1. Providing map information – with an emphasis on purchased data from data suppliers, and from information (mentions) from directories and web sites. The most authoritative site for one of these listings may not even be the web site of the business owner located at an address.
2. Providing a business directory – with an emphasis on listings from actual business owners that is verified by those owners.
3. Providing contact information for a business in Web searches – with an emphasis on identifying the best contact information from a web site. This contact information may only be shown in queries which are identified as navigational ones, where the business listed is, to use the words of the recent Google Relevance testers document, a “vital” listing in response to the query.

The potential for this information to clash is based upon the differences in data collection methods and purposes. For example, the most important information to a telecom is a phone number, and listing an actual physical address is much less of a priority. Nearness to cross streets is fine with them.

Some types of organizations have very little motivation or desire to verify their businesses. Some may not even know that if they don’t have a web site, they can still verify the location of their organization in Google Maps.

There is no set standard way to display location information on a website, and attempts to scrape a site for the “right” contact information may be hindered by multiple addresses (old, new, multiple locations, etc.), poor formatting (images, incomplete data, uncrawlable information, etc.

Please consider leaving a comment as your input will help me (& everyone else) better understand and learn about local.
Does Local need to be held to a higher standard? Bill Slawski Responds by

9 thoughts on “Does Local need to be held to a higher standard? Bill Slawski Responds”

  1. Bill, you’ve hit the nail on the head, yet again with your opening statement:

    “I’m not sure that local can succeed without the actual involvement of people on a local level who have incentive, inspiration, and impartiality to verify, to explore, and to arbitrate.”

    To me, that seems to be the direction that Yahoo is headed, based on Matt McGee’s recent interview with Brian Gil. http://www.smallbusinesssem.com/the-sbs-interview-brian-gil-yahoo-local/1124/
    (You’ll have to scroll down to where Brian starts talking about Consumer Submit)

    There needs to be some sort of community element to Local, and combatting the spam is always going to be difficult, but I’m confident that there’ll be a solution eventually.

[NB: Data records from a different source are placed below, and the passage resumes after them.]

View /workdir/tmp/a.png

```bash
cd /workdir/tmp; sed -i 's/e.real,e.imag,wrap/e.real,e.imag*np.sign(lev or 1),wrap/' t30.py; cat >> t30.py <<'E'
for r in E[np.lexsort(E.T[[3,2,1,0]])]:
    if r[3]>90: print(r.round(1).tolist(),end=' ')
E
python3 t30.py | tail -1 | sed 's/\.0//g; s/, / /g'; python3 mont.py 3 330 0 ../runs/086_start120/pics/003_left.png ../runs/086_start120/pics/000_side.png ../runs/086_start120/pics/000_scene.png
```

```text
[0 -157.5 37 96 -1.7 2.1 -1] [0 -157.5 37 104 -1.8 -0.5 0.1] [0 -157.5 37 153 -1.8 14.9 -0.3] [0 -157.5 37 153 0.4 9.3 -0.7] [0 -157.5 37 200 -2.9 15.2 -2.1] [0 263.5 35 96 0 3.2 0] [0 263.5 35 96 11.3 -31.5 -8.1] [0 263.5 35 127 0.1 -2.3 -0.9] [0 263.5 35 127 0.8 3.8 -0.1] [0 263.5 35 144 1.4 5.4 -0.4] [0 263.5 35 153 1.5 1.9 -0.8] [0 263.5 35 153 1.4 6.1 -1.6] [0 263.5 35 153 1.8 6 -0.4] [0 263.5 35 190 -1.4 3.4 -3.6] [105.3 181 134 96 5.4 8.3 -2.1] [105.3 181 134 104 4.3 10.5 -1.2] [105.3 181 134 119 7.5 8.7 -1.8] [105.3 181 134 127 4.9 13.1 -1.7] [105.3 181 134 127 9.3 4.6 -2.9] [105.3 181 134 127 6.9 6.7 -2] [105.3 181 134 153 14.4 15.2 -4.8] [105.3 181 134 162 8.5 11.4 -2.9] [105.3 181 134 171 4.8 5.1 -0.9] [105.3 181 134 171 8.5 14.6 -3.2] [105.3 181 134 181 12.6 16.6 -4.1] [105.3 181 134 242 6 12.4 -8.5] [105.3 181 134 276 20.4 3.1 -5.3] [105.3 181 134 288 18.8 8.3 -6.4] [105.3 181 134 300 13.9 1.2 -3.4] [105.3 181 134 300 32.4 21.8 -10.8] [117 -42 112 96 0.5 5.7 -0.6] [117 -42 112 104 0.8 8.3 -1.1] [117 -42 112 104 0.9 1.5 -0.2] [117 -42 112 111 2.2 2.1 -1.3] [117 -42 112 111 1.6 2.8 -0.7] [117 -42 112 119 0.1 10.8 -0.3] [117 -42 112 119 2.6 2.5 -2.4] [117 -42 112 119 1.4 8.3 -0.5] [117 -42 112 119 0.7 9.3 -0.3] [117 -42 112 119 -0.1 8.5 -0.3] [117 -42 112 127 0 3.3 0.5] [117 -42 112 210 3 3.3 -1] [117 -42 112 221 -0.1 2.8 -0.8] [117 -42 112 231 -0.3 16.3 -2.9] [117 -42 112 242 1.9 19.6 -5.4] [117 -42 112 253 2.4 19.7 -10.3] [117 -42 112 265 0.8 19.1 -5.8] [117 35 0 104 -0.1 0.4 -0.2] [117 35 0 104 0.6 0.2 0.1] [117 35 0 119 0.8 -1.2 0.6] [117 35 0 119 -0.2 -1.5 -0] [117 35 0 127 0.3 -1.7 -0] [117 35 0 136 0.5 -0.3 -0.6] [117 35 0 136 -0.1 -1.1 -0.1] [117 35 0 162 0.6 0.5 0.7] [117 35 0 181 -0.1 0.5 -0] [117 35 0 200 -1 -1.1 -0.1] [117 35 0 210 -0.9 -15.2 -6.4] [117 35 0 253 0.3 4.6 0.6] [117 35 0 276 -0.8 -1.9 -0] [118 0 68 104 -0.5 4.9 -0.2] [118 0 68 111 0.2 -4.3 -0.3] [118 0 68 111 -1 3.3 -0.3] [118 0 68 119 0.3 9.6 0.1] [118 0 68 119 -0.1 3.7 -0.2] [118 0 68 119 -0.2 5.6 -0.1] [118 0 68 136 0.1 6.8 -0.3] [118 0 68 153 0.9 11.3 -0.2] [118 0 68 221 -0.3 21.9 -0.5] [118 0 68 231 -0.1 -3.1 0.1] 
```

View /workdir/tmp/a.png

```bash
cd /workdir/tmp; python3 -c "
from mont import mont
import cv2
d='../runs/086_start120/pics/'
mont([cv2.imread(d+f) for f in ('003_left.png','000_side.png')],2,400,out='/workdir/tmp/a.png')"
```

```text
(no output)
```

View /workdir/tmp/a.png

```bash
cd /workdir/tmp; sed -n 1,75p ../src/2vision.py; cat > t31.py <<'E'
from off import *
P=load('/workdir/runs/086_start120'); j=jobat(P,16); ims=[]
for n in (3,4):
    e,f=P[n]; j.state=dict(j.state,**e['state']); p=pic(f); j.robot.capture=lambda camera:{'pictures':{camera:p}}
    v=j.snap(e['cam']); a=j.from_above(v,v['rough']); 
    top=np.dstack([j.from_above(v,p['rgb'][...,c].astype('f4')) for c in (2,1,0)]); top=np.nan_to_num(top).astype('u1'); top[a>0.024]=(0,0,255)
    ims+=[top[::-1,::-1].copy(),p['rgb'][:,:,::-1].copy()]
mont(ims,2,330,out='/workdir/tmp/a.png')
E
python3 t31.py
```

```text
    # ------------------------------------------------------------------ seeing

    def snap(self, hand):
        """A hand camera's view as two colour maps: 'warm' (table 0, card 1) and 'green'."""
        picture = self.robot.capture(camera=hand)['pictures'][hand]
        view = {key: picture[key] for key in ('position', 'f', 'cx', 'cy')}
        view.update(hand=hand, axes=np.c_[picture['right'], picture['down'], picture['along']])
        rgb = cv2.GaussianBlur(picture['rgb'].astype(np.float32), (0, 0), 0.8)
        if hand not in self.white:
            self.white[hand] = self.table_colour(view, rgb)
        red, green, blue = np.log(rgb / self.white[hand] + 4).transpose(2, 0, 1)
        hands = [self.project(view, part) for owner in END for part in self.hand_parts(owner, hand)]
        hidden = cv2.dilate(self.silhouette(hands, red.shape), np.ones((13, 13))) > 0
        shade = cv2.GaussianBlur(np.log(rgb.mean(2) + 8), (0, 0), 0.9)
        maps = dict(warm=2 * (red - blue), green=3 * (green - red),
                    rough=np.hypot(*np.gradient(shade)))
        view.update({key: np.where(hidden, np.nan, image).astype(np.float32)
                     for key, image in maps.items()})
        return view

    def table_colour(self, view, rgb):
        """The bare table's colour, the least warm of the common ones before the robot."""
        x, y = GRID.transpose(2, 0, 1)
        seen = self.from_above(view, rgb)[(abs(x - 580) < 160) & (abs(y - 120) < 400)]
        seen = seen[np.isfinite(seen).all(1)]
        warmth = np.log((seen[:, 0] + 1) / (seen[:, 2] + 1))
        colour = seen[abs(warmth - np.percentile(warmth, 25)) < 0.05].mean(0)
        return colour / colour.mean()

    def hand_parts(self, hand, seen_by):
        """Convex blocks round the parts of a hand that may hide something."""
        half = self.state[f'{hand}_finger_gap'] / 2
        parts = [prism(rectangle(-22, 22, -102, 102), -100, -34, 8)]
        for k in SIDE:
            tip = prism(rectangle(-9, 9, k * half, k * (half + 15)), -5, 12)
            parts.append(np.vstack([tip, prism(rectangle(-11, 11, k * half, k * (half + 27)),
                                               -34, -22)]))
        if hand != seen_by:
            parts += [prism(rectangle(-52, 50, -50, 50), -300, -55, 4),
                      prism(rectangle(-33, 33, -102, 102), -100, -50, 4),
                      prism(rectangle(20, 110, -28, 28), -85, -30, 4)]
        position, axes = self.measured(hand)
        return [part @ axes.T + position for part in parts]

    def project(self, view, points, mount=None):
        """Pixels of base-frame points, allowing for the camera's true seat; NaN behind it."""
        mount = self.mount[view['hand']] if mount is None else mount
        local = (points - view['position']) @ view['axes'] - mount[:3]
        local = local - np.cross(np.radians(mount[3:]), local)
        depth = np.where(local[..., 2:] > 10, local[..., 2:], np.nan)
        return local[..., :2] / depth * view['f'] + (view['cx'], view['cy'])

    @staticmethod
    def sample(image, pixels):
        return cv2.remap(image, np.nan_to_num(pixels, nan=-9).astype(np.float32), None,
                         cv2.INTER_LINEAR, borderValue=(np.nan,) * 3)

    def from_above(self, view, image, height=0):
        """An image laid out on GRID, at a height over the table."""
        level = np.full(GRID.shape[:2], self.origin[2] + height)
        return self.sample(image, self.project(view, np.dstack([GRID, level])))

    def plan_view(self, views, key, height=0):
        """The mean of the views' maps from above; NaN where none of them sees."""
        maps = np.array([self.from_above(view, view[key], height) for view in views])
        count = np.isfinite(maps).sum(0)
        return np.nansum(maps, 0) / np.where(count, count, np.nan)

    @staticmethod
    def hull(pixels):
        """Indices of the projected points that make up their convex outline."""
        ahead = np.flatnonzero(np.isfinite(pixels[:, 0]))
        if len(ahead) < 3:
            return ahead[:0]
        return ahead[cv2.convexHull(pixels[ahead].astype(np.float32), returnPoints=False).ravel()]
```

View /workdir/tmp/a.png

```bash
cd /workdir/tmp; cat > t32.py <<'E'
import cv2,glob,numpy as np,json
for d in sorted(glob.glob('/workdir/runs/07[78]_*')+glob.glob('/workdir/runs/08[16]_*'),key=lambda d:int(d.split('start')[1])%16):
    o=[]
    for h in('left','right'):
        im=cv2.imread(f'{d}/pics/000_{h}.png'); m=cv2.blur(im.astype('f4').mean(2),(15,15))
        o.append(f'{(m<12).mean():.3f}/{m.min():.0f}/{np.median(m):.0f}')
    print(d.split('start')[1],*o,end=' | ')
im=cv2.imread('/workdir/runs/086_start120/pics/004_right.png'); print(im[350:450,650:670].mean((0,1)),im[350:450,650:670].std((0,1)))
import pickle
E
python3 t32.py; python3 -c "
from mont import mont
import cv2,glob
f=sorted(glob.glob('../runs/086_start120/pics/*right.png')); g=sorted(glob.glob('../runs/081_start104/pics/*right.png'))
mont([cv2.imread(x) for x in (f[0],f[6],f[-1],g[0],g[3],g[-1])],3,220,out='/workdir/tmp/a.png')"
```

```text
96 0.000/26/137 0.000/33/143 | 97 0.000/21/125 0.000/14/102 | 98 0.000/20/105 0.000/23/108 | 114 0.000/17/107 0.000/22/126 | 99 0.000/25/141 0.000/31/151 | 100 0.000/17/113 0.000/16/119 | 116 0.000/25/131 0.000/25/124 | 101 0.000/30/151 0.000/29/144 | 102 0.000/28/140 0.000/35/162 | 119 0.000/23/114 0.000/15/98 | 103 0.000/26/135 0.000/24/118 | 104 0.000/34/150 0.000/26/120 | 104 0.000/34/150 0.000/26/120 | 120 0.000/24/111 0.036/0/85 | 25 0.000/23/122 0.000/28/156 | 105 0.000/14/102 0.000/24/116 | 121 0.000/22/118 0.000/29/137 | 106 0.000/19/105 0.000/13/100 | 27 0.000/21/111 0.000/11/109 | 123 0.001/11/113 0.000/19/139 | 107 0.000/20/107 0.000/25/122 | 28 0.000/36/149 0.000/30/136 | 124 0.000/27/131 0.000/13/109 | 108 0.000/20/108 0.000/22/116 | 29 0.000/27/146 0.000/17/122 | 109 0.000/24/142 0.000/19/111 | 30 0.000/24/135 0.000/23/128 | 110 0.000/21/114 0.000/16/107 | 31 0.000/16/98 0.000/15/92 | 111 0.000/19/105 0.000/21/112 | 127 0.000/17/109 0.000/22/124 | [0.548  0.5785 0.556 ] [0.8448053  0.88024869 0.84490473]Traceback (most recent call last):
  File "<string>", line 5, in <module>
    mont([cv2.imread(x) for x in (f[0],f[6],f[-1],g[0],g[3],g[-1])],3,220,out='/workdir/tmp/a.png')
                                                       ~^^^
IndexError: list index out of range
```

    My biggest beef, as those who read Miriam Ellis, or Will Scott, or myself will know, is that Google in particular has elevated the 10-pack without having these issues figured out, alienating real businesses and providing poorer search results than standard organic listings by doing so. But that’s just one opinion :D

  2. Thanks, David. And thanks to Mike for publishing this response to his questions about local search.

    I’ve seen a lot of web sites try to offer services on a national level, installing a generic approach that ignores local and regional differences, and I think that’s an invitation for smaller sites that have a passion for a local area to succeed.

    For example, it wouldn’t bother me to see a number of New Yorkers build a web site about New York City, including business listings, maps, reviews, personal tales of the City, and local community involvement. I think that they would have some things that I see Google and Yahoo lack, like a passion for getting things right, and a pride in showing off their City and community.

  3. I couldn’t agree more with the opening line Bill….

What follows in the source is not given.